A phase 3 randomized controlled trial has shown that the RSV vaccine “triggered strong immune responses among people aged 60 years and older during its first two seasons for use.” CIDRAP has the news.

For the RENOIR (RSV Vaccine Efficacy Study in Older Adults Immunized against RSV Disease) study, a research team “randomly assigned a subset of participants in the United States and Japan in a 1:1 ratio to receive one dose of Pfizer's bivalent (two-strain) RSV Prefusion F (RSVpreF) vaccine or a placebo. The respiratory syncytial virus (RSV) vaccine triggered strong immune responses among people aged 60 years and older during its first two seasons for use.”

The vaccine, which is sold under the brand name Abrysvo, “contains molecules called antigens designed to produce an immune response against RSV-A and RSV-B. It is approved for preventing RSV infection in adults aged 60 years and older, those aged 18 to 59 at increased risk for severe illness, and infants through maternal vaccination.”
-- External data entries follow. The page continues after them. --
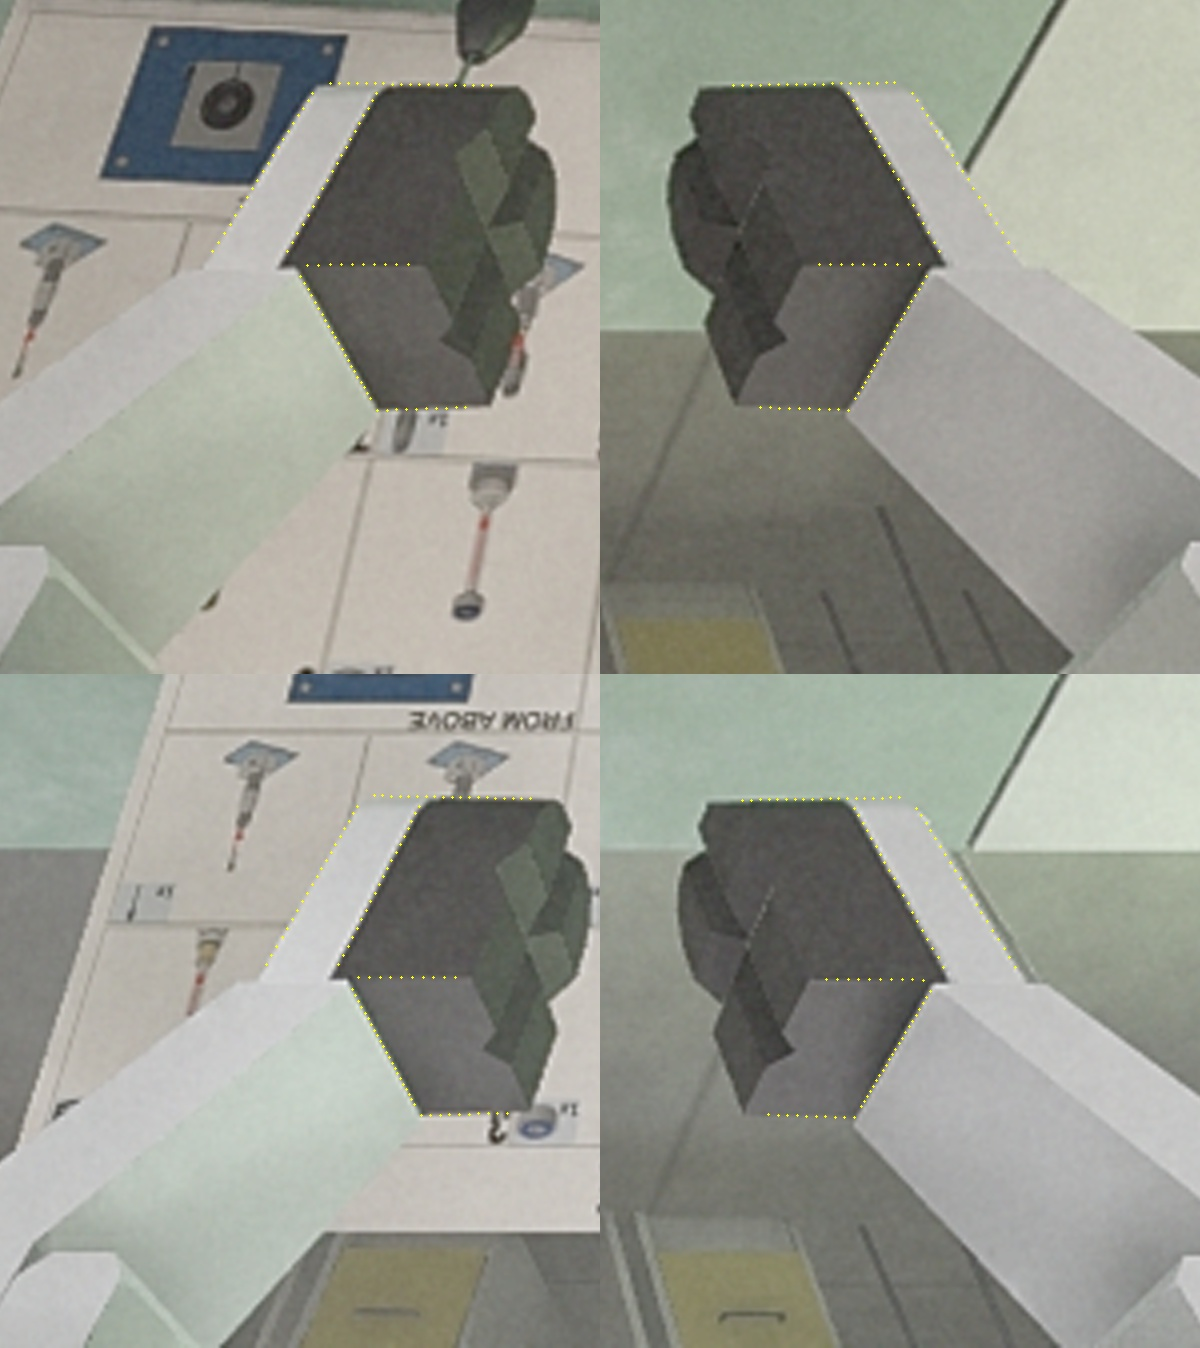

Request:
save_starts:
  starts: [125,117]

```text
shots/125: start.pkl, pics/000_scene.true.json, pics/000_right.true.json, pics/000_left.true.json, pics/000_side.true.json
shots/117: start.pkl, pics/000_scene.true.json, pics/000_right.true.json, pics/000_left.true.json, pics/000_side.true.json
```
In the RSVpreF group, “proportions of participants with immune responses were higher 1-month postvaccination…than at the preseason-2 visit” and “much higher than placebo.” RSV-A and -B GMFRs (geometric mean fold rise) in participants with selected chronic conditions were generally comparable to those of their otherwise healthy peers (range, 11.4 to 14.4). The vaccine also showed a favorable safety profile during both seasons, with 6.2% of RSVpreF and 6.1% of those in the placebo group reporting a serious adverse event.”